Practices
Related Practices
In a case of significant importance to the healthcare community involving the application of Health & Safety Code section 1799.110, which provides procedural protections for ER physicians against medical malpractice lawsuits, Horvitz & Levy convinced the Court of Appeal to disagree with a prior appellate decision and hold that the statute also applies to physicians who provide remote ER consultation services.
Charlie L. was brought to a hospital’s emergency department, where the attending physician issued “stat” orders for an X-ray and ultrasound of his abdomen. Dr. Kangavari, an on-call radiologist working remotely, promptly reviewed the images and reported his conclusions to the attending physician, who then discharged Charlie with follow-up instructions. When Charlie’s condition worsened, he returned to the ER and was transported to another hospital for emergency surgery, which was not entirely successful. Charlie sued numerous defendants including Dr. Kangavari, whom he claimed had negligently failed to timely diagnose bowel obstructions. Dr. Kangavari moved for summary judgment contending he adhered to the standard of care and did not cause any harm. Charlie’s opposition was supported by declaration of Dr. Srinivasa, a medical school radiology professor. The trial court ruled that Health and Safety Code section 1799.110 applied to Charlie’s lawsuit against Dr. Kangavari, and that Dr. Srinivasa’s declaration was inadmissible under that statute. The trial court then granted summary judgment because Charlie lacked a standard-of-care expert. Charlie appealed.

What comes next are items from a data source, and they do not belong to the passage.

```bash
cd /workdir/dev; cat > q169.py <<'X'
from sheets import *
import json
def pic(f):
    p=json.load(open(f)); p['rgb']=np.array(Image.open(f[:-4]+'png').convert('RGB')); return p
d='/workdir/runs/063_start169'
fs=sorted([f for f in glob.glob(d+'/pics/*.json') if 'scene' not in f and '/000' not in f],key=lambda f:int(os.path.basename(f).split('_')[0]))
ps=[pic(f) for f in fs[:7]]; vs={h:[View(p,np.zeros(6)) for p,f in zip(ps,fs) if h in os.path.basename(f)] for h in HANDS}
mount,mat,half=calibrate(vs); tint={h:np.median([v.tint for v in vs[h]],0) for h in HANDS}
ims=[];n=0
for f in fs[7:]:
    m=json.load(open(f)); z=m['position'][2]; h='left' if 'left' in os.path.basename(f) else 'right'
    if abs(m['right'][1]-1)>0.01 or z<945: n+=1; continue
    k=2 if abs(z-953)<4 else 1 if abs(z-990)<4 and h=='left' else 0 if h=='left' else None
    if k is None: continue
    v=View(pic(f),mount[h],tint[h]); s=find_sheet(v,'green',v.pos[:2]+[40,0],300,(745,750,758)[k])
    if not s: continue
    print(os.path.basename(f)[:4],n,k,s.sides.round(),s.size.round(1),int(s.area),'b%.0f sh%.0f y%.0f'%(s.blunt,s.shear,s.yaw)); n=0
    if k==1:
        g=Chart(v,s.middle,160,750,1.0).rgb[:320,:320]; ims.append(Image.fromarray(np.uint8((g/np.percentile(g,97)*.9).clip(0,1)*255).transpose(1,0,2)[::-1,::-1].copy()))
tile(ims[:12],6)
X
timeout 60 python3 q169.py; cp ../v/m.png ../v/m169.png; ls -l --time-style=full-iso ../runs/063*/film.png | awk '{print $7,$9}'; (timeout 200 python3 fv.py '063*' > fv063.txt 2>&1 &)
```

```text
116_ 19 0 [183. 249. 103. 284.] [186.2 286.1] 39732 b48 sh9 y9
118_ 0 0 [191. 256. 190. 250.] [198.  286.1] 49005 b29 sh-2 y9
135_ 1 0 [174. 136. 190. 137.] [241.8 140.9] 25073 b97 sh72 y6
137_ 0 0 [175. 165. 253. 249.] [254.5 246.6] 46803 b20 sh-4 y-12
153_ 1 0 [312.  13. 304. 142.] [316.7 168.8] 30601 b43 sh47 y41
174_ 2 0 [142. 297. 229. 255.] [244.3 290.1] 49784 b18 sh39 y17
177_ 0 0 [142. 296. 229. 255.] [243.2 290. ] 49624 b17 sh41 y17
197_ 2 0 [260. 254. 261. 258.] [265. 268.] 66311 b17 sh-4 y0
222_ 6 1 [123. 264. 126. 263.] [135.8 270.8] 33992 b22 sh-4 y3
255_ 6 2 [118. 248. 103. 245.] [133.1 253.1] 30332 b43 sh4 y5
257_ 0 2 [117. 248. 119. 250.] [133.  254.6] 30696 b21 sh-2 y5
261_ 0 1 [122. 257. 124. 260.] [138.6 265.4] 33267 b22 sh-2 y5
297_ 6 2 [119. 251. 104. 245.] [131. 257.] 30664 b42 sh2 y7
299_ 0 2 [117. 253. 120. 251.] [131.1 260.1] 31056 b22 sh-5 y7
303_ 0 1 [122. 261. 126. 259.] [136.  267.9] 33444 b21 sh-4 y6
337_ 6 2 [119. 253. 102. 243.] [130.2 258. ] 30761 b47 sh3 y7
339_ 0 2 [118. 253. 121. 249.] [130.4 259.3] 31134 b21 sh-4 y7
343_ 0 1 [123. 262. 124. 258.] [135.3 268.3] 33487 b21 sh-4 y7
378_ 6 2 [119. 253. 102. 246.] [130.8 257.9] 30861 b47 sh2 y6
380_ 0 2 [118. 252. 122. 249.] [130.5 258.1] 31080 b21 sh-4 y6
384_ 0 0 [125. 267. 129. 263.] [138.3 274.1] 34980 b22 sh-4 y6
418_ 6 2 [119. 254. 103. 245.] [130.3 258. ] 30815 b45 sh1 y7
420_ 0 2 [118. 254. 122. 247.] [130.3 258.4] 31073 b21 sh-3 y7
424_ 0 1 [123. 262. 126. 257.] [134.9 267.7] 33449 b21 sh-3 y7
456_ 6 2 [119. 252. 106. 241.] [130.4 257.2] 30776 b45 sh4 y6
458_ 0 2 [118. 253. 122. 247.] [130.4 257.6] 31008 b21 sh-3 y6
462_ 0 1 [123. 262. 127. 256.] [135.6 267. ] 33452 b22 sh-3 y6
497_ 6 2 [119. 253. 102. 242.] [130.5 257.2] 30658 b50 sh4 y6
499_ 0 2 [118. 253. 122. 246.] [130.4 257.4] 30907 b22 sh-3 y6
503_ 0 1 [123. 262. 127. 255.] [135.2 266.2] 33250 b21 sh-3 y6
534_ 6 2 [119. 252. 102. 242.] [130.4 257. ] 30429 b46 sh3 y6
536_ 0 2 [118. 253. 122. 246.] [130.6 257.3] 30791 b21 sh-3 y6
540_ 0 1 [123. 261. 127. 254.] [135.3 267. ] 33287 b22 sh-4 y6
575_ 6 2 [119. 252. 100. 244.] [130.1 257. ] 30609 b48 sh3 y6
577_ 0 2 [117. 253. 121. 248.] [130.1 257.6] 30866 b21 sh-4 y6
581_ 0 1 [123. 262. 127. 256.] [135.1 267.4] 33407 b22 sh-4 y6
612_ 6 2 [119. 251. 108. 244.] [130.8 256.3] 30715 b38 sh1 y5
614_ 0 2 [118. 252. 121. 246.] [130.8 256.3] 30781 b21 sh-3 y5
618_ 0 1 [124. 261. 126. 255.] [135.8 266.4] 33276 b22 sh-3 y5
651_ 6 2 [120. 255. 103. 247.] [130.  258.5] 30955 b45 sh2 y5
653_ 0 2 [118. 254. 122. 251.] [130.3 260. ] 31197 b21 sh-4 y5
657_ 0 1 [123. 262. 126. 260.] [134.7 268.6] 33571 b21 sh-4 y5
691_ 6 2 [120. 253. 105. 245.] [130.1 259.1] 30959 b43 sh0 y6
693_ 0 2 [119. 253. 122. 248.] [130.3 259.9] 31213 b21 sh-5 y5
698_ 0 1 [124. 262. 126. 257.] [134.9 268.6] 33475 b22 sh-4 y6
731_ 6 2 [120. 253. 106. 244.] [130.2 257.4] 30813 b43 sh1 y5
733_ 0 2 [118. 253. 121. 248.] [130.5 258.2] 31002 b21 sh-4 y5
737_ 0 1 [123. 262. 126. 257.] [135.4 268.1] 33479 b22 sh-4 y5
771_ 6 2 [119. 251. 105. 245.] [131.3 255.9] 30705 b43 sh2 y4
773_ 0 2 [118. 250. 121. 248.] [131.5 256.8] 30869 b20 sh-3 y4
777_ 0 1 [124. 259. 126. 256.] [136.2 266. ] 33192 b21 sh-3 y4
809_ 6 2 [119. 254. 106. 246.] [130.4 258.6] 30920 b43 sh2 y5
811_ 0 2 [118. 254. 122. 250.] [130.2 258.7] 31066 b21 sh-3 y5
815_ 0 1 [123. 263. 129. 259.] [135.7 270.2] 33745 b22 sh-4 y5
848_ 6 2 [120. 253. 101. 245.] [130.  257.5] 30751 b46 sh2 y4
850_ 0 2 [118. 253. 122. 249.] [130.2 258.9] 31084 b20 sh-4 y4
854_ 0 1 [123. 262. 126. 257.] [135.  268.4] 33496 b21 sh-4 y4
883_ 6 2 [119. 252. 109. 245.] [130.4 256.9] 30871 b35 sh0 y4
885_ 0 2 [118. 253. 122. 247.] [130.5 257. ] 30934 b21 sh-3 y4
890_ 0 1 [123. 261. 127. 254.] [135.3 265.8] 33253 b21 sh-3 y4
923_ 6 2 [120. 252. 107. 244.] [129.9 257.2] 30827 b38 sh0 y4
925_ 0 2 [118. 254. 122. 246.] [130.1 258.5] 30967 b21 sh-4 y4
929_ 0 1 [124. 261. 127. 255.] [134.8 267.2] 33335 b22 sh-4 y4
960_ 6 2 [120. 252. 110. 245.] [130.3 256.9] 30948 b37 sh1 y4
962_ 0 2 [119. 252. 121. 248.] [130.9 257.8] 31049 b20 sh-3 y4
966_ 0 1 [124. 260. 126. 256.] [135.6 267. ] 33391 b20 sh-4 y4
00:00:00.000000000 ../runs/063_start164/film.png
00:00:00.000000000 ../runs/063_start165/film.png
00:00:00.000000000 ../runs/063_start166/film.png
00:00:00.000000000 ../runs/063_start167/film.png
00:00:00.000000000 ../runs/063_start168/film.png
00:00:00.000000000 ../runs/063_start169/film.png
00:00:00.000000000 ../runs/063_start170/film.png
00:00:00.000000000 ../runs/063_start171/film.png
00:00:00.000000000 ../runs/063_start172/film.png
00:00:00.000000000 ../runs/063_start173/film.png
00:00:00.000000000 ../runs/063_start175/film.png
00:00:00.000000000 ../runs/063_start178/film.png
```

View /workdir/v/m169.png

Horvitz & Levy represented Dr. Kangavari on appeal. The Court of Appeal rejected Charlie’s argument that section 1799.110 did not apply because Dr. Kangavari was working remotely and on call, reasoning that “the only conclusion consonant with section 1799.110’s purpose” of “ ‘promot[ing] “the development, accessibility and provision of emergency medical services” ’ ” was to apply the statute to malpractice actions against physicians who remotely provide medical expertise on an expedited basis as part of an emergency department’s treatment of an emergency department patient. The Court of Appeal explained that section 1799.110 relaxed the standard of care for emergency physicians who face unique challenges when making urgent diagnosis and treatment decisions, often without time to review the patient’s medical history, seek consultations, study current medical literature, or reflect on their decisions. The Legislature did not want physicians to be discouraged from taking on emergency posts due to the cost of malpractice insurance based on malpractice claims supported by experts who had no familiarity with providing emergency care. The Court of Appeal concluded that section 1799.110 applies to on-call physicians remotely providing expertise as part of an emergency department because they operate under the same time pressures as emergency physicians and face the same threat of malpractice liability. The Court of Appeal expressly disagreed with the contrary holding in Miranda v. National Services, Inc. (1995) 35 Cal.App.4th 894, which the court believed was based on a flawed Legislative history analysis and disregard for the statute’s intended purpose.
Having agreed with the trial court that section 1799.110 applied, the Court of Appeal nevertheless reversed the summary judgment holding that neither side had proffered an admissible expert declaration because both parties’ experts had failed to attest to substantial professional experience providing emergency medical coverage during the five years preceding the alleged malpractice as required by section 1799.110(c).